Ram 2500 and 3500. The heavy-duty trucks, and home to the engine that makes these legendary: the 5.9-liter Cummins turbo-diesel inline-six. The 12-valve Cummins of this era is famous for crossing 300,000 miles without drama, and a well-maintained 1996 Cummins Ram is one of the more sought-after used diesels on the market. There was also an 8.0-liter V10 gas option for people who wanted maximum power and didn’t care about fuel bills. The EPA’s fuel economy database still lists figures for these if you want to see just how thirsty the V10 was.
Full-Size Vans
Ram Van and Ram Wagon. The big body-on-frame vans — Ram Van for cargo, Ram Wagon for passengers (up to 15). These were the workhorses behind countless contractors, churches, and shuttle services. Engine choices mirrored the trucks: 3.9 V6 or 5.2/5.9 V8. Nobody’s restoring these for a show, but as cheap, simple, fixable haulers and camper-conversion bases, the survivors still earn their keep.
The Halo Cars: Viper and Stealth

Every brand needs something to put on the bedroom wall. Dodge had two.
Viper RT/10 and GTS. 1996 is a landmark Viper year. The original RT/10 roadster — all 8.0 liters and 415 horsepower of unfiltered V10, with no airbags, no traction control, and side exhaust pipes that could brand your leg — got a refresh, while the brand-new GTS coupe arrived with the now-iconic double-bubble roof. The GTS made 450 horsepower, weighed less than the roadster despite adding a roof, and looked like a Le Mans car you could license. A 1996 GTS is a milestone collectible; values have moved firmly upward as people realized how special the first coupe was.
Stealth. The other halo car, and the one people forget. A rebadged Mitsubishi 3000GT, the Stealth came in front-drive base trims up to the R/T Turbo, which packed a twin-turbo 3.0-liter V6, all-wheel drive, all-wheel steering, and active aero. It was a technological showcase — arguably more advanced than the Viper, just less charismatic. 1996 was the Stealth’s final year in the U.S., which makes a clean R/T Turbo a quietly desirable piece of ’90s tech. For context on the field it was up against, the wider catalog of 1996 car models shows just how crowded the performance-coupe market had become by then.
Which 1996 Dodge Should You Actually Buy?
Depends on what you’re after.
- Want a fun cheap project? A rust-free DOHC Neon. Light, tossable, dirt cheap, huge aftermarket.
- Want a tool that won’t quit? A 12-valve Cummins Ram 2500. It’s the diesel everyone wishes they’d bought when they were cheap. They aren’t cheap anymore.
- Want a sleeper? A 5.2 V8 Dakota Sport. The only V8 midsize truck of its era.
- Want the wall poster? The Viper GTS, no contest.
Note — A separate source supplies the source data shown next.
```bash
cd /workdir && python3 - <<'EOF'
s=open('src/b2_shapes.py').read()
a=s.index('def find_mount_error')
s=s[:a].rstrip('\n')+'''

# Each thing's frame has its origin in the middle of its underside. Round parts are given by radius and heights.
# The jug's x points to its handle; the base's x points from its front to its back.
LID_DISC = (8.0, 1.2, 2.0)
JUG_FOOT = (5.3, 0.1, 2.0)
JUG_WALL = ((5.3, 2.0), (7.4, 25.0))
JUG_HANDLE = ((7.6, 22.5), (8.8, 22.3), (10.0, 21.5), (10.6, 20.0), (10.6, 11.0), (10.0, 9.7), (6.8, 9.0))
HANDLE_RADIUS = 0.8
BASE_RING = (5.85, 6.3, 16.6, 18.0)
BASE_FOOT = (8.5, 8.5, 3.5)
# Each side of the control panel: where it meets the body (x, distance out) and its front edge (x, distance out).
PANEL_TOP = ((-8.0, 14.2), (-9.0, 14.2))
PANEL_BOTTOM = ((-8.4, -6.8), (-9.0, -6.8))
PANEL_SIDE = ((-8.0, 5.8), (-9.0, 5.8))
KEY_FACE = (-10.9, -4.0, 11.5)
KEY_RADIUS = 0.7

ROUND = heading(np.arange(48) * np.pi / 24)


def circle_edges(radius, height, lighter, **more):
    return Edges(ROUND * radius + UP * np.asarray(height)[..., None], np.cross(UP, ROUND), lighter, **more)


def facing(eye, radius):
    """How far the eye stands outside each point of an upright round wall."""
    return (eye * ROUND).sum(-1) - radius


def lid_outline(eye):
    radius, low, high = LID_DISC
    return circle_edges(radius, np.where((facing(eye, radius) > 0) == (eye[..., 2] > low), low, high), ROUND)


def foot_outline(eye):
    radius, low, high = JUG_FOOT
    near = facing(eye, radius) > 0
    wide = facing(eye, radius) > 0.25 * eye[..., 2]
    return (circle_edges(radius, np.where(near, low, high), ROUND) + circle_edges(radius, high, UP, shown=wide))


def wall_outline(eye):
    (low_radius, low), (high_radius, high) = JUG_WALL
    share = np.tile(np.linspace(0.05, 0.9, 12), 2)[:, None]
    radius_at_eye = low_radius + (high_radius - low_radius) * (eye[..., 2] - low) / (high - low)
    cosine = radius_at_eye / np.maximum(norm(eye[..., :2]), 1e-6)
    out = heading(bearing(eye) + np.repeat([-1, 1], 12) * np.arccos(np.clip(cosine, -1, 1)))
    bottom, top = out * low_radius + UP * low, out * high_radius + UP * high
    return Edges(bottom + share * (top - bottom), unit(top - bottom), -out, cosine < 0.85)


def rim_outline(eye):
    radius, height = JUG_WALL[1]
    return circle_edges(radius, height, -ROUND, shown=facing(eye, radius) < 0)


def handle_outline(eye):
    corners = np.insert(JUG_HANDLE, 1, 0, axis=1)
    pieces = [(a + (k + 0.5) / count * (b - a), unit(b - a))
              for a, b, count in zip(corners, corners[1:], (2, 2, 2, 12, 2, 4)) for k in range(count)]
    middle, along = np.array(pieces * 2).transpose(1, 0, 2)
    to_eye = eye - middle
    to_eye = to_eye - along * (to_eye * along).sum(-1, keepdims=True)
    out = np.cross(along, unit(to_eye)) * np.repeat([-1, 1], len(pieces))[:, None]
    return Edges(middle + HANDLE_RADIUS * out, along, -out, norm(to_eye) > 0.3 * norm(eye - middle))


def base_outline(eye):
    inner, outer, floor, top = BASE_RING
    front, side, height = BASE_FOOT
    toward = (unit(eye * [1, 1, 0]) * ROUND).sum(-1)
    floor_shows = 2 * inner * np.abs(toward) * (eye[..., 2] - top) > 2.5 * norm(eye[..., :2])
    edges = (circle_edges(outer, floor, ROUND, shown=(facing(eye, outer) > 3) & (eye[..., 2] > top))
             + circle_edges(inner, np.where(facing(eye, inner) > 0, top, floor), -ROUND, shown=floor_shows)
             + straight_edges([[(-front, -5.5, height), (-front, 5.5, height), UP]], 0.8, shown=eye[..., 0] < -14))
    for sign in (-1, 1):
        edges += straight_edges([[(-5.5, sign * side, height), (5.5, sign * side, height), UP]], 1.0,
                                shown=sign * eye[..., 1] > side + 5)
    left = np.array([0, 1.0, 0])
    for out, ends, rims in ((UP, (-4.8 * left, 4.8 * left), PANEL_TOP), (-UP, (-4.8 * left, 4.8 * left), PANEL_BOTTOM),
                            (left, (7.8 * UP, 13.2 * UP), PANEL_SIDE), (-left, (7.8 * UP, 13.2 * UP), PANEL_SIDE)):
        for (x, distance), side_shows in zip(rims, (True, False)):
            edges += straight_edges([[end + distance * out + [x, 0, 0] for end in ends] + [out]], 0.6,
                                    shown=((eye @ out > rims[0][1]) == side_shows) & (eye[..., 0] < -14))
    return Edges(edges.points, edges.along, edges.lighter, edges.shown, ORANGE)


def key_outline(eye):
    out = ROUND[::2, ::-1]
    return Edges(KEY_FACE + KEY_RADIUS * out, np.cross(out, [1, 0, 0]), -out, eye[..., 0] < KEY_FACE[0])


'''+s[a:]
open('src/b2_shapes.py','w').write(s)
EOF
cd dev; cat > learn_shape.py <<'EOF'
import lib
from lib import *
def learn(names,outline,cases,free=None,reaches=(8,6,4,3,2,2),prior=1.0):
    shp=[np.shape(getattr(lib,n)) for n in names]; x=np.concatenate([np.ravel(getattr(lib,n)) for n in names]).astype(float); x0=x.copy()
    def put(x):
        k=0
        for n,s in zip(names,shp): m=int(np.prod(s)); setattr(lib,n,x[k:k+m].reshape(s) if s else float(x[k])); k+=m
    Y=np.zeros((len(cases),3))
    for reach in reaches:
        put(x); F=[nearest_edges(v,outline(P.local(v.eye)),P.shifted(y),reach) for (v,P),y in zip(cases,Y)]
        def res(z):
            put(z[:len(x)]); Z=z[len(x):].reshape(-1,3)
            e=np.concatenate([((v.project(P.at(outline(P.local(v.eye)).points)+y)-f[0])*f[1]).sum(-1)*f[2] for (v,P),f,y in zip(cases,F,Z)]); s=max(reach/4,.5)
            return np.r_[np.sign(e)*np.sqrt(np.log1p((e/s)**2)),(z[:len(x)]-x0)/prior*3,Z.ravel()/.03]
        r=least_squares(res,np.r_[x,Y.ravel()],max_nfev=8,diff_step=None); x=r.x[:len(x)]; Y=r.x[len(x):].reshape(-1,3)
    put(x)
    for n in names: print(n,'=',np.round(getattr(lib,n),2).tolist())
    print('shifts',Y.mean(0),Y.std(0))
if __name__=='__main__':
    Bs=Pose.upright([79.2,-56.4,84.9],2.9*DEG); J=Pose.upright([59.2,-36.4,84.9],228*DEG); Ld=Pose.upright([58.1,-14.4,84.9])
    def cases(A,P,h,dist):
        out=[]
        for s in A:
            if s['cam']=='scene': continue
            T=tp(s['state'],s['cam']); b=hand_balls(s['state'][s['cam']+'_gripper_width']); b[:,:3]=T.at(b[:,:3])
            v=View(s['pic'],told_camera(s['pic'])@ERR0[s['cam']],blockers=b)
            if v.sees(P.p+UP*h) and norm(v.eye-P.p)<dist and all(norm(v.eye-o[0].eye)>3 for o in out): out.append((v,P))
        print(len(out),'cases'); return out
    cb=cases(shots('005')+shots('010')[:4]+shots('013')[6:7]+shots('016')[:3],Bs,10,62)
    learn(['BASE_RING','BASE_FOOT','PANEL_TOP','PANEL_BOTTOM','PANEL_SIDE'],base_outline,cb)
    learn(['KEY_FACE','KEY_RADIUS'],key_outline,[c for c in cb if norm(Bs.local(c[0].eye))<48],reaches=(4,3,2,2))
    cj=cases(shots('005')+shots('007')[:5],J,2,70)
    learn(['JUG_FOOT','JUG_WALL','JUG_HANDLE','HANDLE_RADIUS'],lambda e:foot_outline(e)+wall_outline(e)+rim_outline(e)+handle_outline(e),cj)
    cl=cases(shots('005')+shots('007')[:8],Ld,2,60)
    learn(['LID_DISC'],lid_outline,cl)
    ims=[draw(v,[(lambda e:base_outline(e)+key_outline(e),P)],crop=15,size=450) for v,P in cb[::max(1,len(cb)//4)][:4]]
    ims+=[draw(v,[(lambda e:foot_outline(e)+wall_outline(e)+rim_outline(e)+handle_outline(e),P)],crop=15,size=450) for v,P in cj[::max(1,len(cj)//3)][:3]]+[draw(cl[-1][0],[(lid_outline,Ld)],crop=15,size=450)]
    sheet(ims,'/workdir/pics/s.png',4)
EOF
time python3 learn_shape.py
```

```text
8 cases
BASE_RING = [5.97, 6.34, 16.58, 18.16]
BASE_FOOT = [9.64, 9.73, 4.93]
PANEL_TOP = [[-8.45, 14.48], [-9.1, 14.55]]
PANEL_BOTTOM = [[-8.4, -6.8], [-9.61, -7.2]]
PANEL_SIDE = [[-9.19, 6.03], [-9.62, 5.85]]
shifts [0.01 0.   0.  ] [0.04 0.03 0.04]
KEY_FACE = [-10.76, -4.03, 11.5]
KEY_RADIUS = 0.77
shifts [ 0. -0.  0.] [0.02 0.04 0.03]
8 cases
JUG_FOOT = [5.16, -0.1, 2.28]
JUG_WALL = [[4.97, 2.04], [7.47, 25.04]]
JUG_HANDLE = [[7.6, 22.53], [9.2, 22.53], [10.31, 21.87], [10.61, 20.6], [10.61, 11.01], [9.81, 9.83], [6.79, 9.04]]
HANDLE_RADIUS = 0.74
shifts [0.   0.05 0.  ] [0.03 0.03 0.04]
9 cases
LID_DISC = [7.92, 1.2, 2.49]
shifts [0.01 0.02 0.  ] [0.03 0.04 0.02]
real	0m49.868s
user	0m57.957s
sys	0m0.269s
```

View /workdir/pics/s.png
The first-year coupe is the one collectors chase.
- Just need cheap reliable transport? A Grand Caravan with a 3.3 V6 and proof the transmission was rebuilt.
The directory pages will hand you a list. The thing they can’t tell you is that a 1996 Dodge can be a $1,500 commuter or a $100,000 collectible, and the difference comes down to which model, which engine, and how honest the maintenance records are. Now you know which is which.